Почему последние месяцы перед смертью Кольцов ничего никому не пишет, даже Белинскому? Хотя летом 1842 года он болел уж совсем тяжко, но вставал, гулял, даже ездил за город («Вчера проехал за город, за десять верст, сбирал с час траву» – это в мае). Уже на основе личных воспоминаний де Пуле писал: «Оканчивая в то время свой гимназический курс, мы не раз встречали по весне и вплоть до июля Алексея Васильевича, бледного и понурого, медленно прогуливающимся по Дворянской улице и по другим воронежским гульбищам. Спим не раз встречался в эту пору в саду Дворянского собрания, тогда открытом для публики, один из гимназических педагогов и любезнейший из людей учитель математики Степан Яковлевич Долинский… и они гуляли вдвоем в тенистых аллеях Дворянского сада, иногда больше часу». Опираясь на позднее переданное сообщение самого Долинского, биограф свидетельствовал: «Беседа их, конечно, не имела литературного характера, так как Долинский, отличный математик, не был литератором, подобным Дацкову, но это обстоятельство не помешало собеседнику Кольцова заметить в поэте резкую перемену против прежнего – раздражительность и мрачный взгляд на вещи».

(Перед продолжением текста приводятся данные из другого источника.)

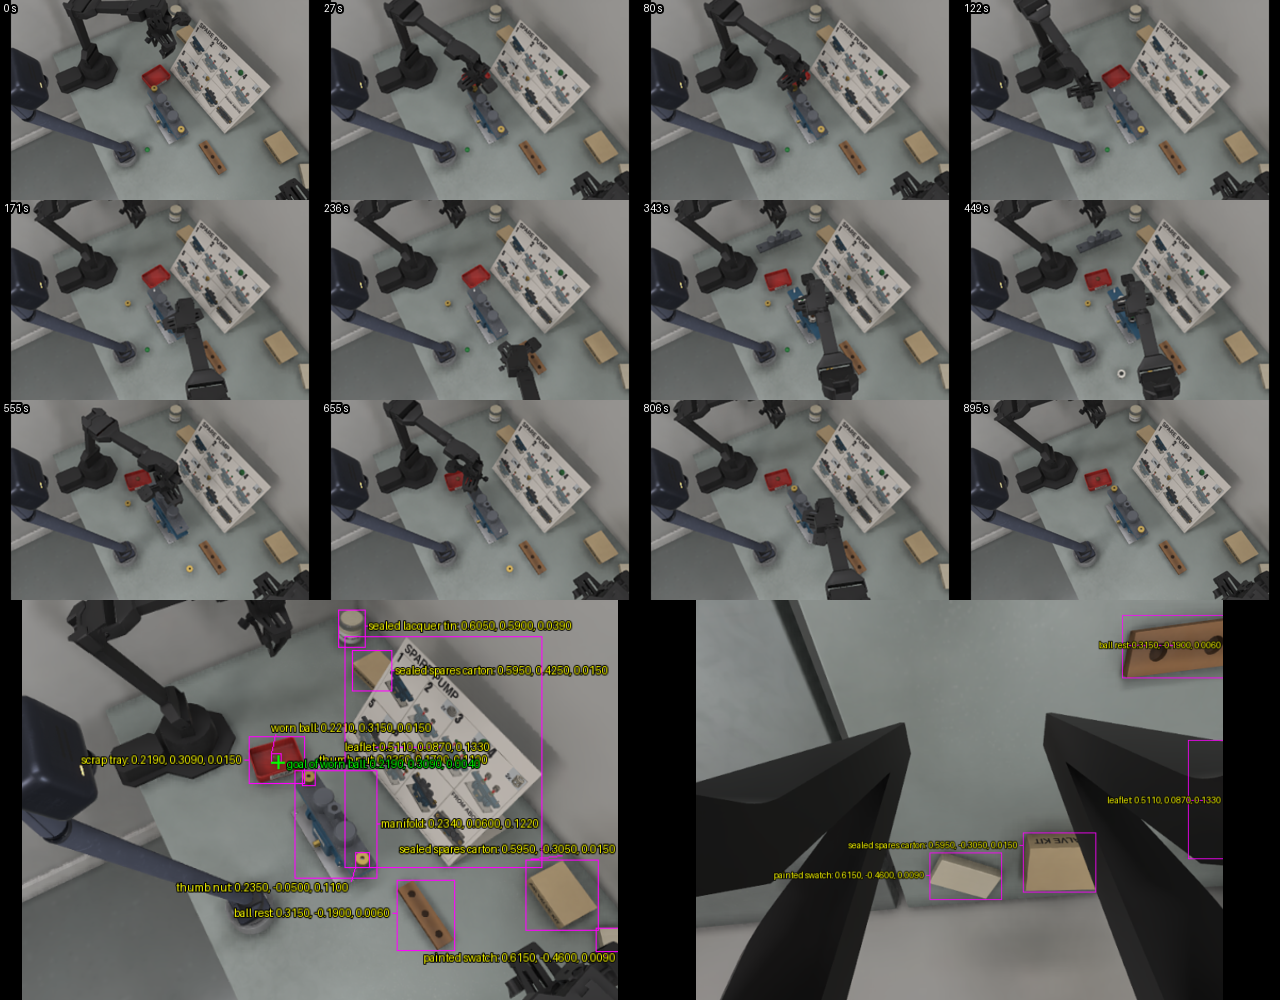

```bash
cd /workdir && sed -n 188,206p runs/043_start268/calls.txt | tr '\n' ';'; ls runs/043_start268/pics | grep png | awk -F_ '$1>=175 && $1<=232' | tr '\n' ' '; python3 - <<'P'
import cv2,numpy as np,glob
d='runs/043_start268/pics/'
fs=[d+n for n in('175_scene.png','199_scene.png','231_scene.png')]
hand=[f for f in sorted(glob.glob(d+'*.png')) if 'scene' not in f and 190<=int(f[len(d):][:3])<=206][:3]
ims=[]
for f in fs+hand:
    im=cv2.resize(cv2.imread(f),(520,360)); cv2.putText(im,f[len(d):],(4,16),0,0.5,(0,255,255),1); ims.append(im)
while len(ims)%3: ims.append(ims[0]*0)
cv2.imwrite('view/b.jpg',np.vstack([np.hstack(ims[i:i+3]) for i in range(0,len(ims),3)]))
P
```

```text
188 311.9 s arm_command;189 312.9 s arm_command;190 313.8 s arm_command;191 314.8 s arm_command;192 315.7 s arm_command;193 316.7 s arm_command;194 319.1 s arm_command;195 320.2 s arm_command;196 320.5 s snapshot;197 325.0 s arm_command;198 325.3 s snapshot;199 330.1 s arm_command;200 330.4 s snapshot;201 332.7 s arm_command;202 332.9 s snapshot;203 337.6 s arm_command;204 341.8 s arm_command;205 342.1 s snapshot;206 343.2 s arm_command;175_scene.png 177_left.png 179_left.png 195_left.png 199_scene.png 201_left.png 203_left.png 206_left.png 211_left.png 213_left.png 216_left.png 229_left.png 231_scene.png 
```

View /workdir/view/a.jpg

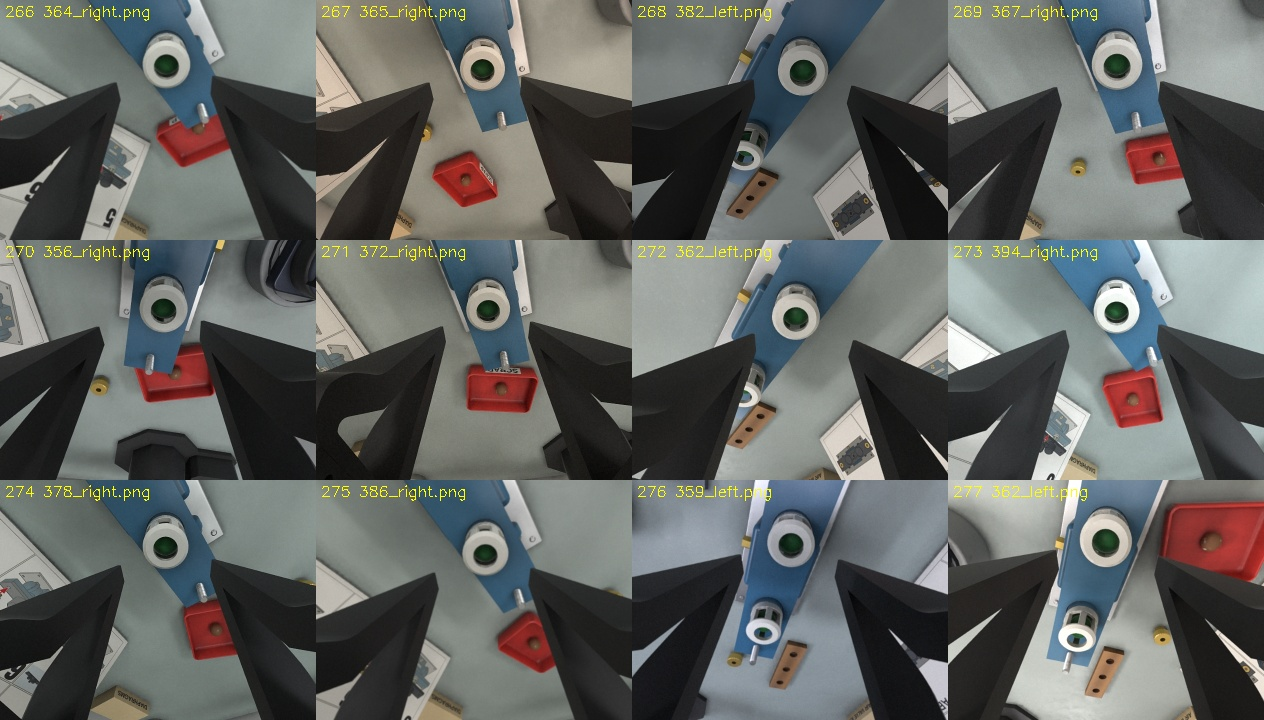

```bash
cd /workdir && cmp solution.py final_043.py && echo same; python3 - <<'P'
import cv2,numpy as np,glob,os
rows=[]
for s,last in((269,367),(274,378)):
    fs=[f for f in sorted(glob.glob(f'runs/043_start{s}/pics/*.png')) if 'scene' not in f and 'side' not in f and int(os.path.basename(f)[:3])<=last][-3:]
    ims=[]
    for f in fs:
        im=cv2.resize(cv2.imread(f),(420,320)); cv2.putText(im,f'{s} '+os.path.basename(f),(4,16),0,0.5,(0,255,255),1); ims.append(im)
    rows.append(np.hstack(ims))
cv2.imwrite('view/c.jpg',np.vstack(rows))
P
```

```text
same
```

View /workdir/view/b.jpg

Да, умирал поэт одиноко и мужественно. В таком деле, как смерть, не обманешь и не притворишься. Смерть была последним испытанием на мощь характера и на силу духа. И Кольцов обнаруживал и то и другое. В факте пресечения переписки даже с Белинским это проявилось явственно. Уже и некоторые прежние свои письма Белинскому, скажем, одно из самых горьких – последнее письмо из Москвы, Кольцов считал проявлением слабости: «И вот в этом-то гадком, болезненном состоянии я писал к вам из Москвы письмо, о котором весьма теперь жалею: это сделал я нехорошо. Гадкую пору жизни всегда надо убивать в себе самом, не передавая ее другим, особенно тем людям, которых любишь. В Москве удержался; Василию Петровичу однажды намекнул слегка – и только. Ну, уж черт знает как хотелось сказать кому-нибудь о себе хоть слово – и сказал его вам и дурно сделал – вас оно потревожило; вы человек такой, который или ото всей души презираете, или всей душой принимаете радость и горе. Впредь буду умней…»
Письма Белинскому и Боткину – единственные жалобы Кольцова. С весны 1842 года он стал «умней», он уже не жалуется никому и «гадкую пору жизни» убивает в себе самом. Катков не ошибся, говоря о Кольцове – «это был точно кремень». Недаром Белинский писал в статье о Кольцове: «Нельзя не дивиться силе духа этого человека. Правда, он надеялся выздороветь, и не хотелось ему умирать; но возможность смерти он видел ясно и смотрел на нее прямо, не мигая глазами».
К осени 1842 года поэт слег окончательно. Де Пуле сообщает: «…Родные, сестры и зятья ежедневно посещали умирающего. Каждый день бывала и Анисья и заходила в комнату брата, но появление ее было ему, видимо, неприятно. Часто случалось, что, услышав ее голос в девичьей (куда выходила единственная дверь его комнаты), он махал рукой, давая разуметь, чтобы ее не пускали и чтобы она проходила мимо, к матери. Мать и няня Мироловна, попеременно, не отходили от умирающего. Ужасная болезнь иссушила страдальца: от прежнего Кольцова остались одни живые мощи. Незадолго до смерти, показывая своим сестрам иссохшую руку и указывая на ладонь, он сказал: „Посмотрите, мяса-то только и осталось, что здесь, а то одни кости“, при этих словах крупные слезы скатились по его щекам».